The agenda for the meeting is as follows:
- Introduction and rules of the meeting – Dame Carol Black
- Guideline production at NICE – Dr Paul Chrisp, director of the Centre for Guidelines at NICE
- Aim of the Myalgic encephalomyelitis/chronic fatigue syndrome: diagnosis and management guideline – Dr Peter Barry, chair of the ME/CFS guideline committee
- Discussion of issues raised: diagnosis, graded exercise therapy, children and young people, and cognitive behaviour therapy.
- Summary – Dame Carol Black.
Points 1 and 2 are irrelevant - there only to serve a structure for this illicit meeting..
Point 3 is obvious to all stakeholders – it was documented in the guidelines development process.
And so we get to the heart of all of this deception – point 4 – discussing further the removal of GET as a recommended treatment and the slight downplaying of the role of CBT.
This is why NICE has paused the guidelines and scheduled this meeting.
Yet Leng has written to us that this secret roundtable for the chosen few is not a decision-making meeting – so what is the point of discussing further?
All stakeholders have had this opportunity during the draft guidelines review phase.
The guidelines development process was carried out and however many flaws there are still in the guidelines, as reviewed and commented on by Invest in ME Research and other stakeholders, that project achieved its goal according to the process that all stakeholders were aware of.
So we have a secret meeting organised, already described by the CEO of NICE as not being a "decision-making forum", convened for no purpose other than to placate one set of organisations who can see their golden eggs of GET and, to some extent, CBT being removed from the nest.
Unless, that is, there are plans to change the guidelines - as Professor Leng has stated "Any subsequent decisions will be made by NICE’s guidance executive.".
Any changes now would, of course, invalidate the whole development process and nullify the final guidelines.
It seems unlikely that the legal objections being constructed by lawyer Peter Dodds will prevent this secret roundtable from occurring, given the time remaining.
NICE has set this up with the inclusion of their favoured parties.
Those parties include some who issue statements that that they are ""not attending to discuss changes”.
So one might ask what are they attending for? To improve the guidelines!?
While claiming to want to have the guidelines published immediately they easily comply to NICE's wishes, hold secret behind the scenes meetings away from the view of patients and contribute to the lack of transparency in what is happening.

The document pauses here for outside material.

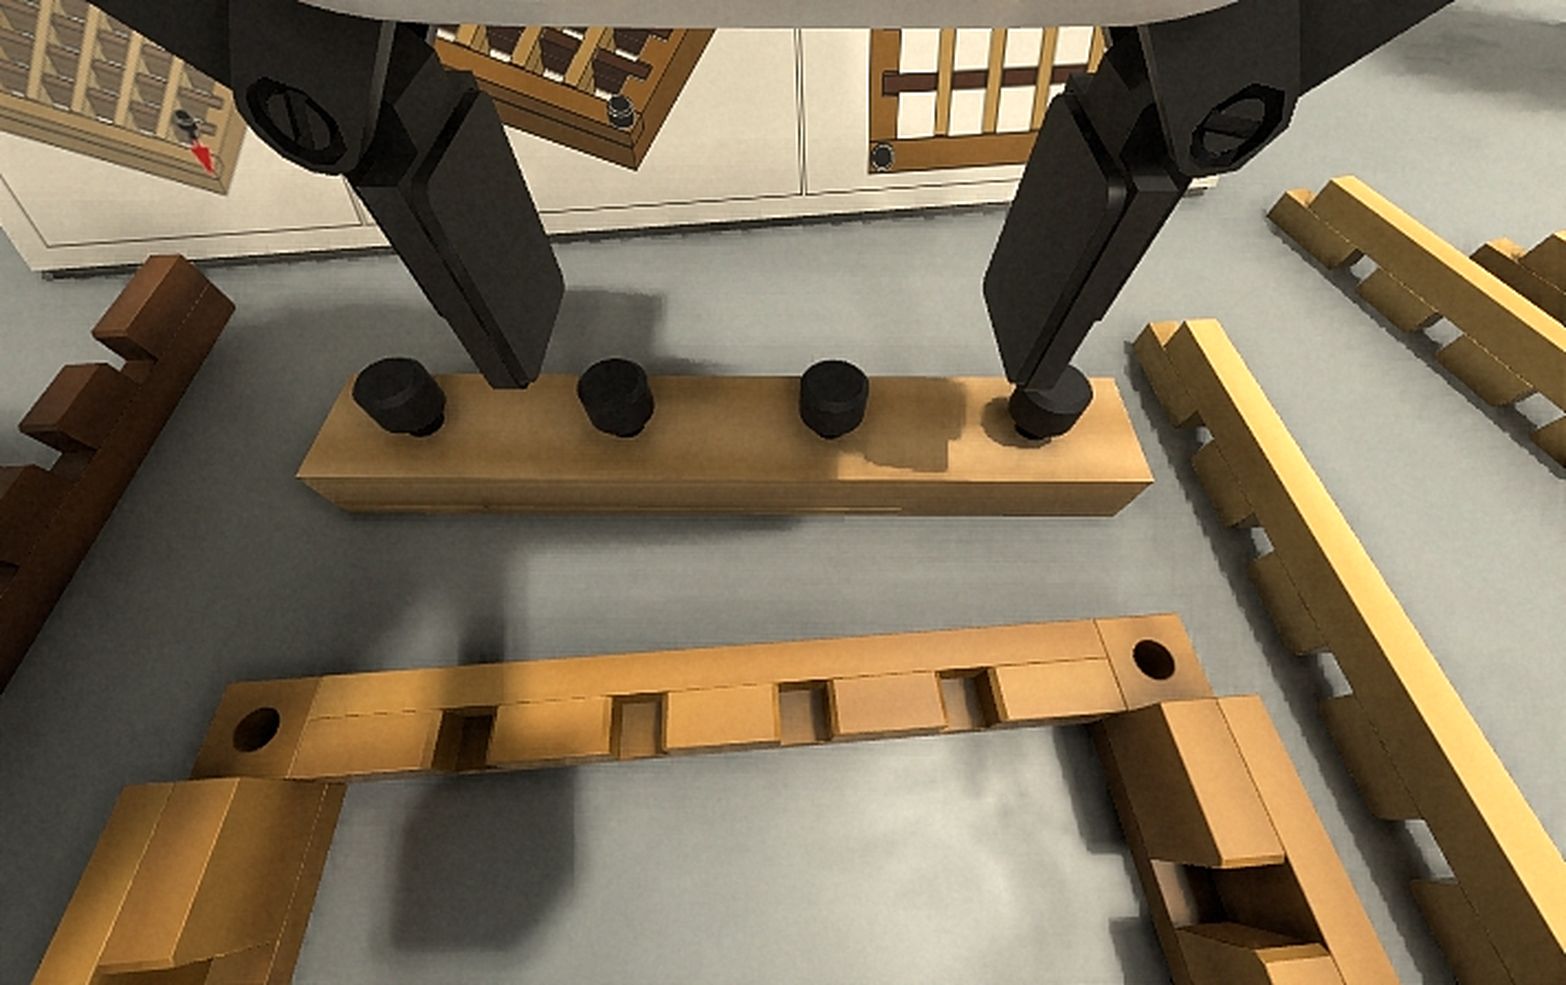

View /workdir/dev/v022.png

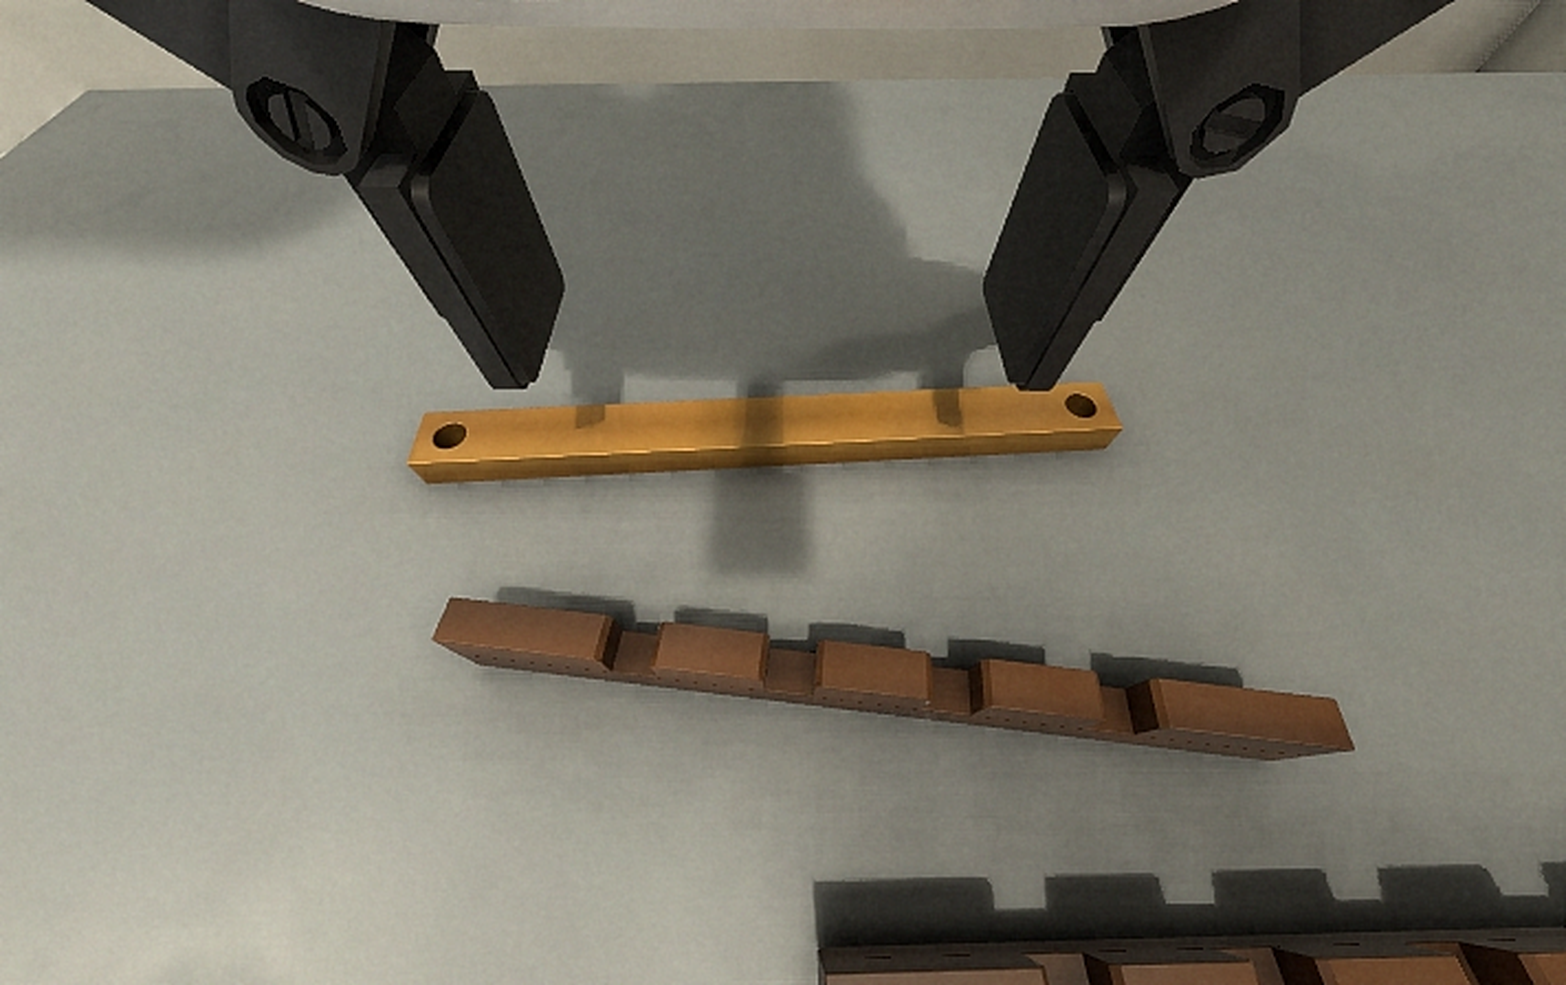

All this has served the attempts to legitimise this pause in publication, and the events following that pause, and merely adds to the impression that the only reason to wish to attend this roundtable is to bathe in the glow of self importance.
Graciously promising to update the ME community in the days following their roundtable means very little.
The deed is done already.
Such a high price to pay for an entry ticket to this meeting - and the price of that entry ticket may yet be passed on to patients in the long run.
But well played NICE!
Meanwhile, the old deleterious recommendations from the 2007 guidelines continue to circle like vultures over any newly diagnosed patients - waiting to inflict more harm.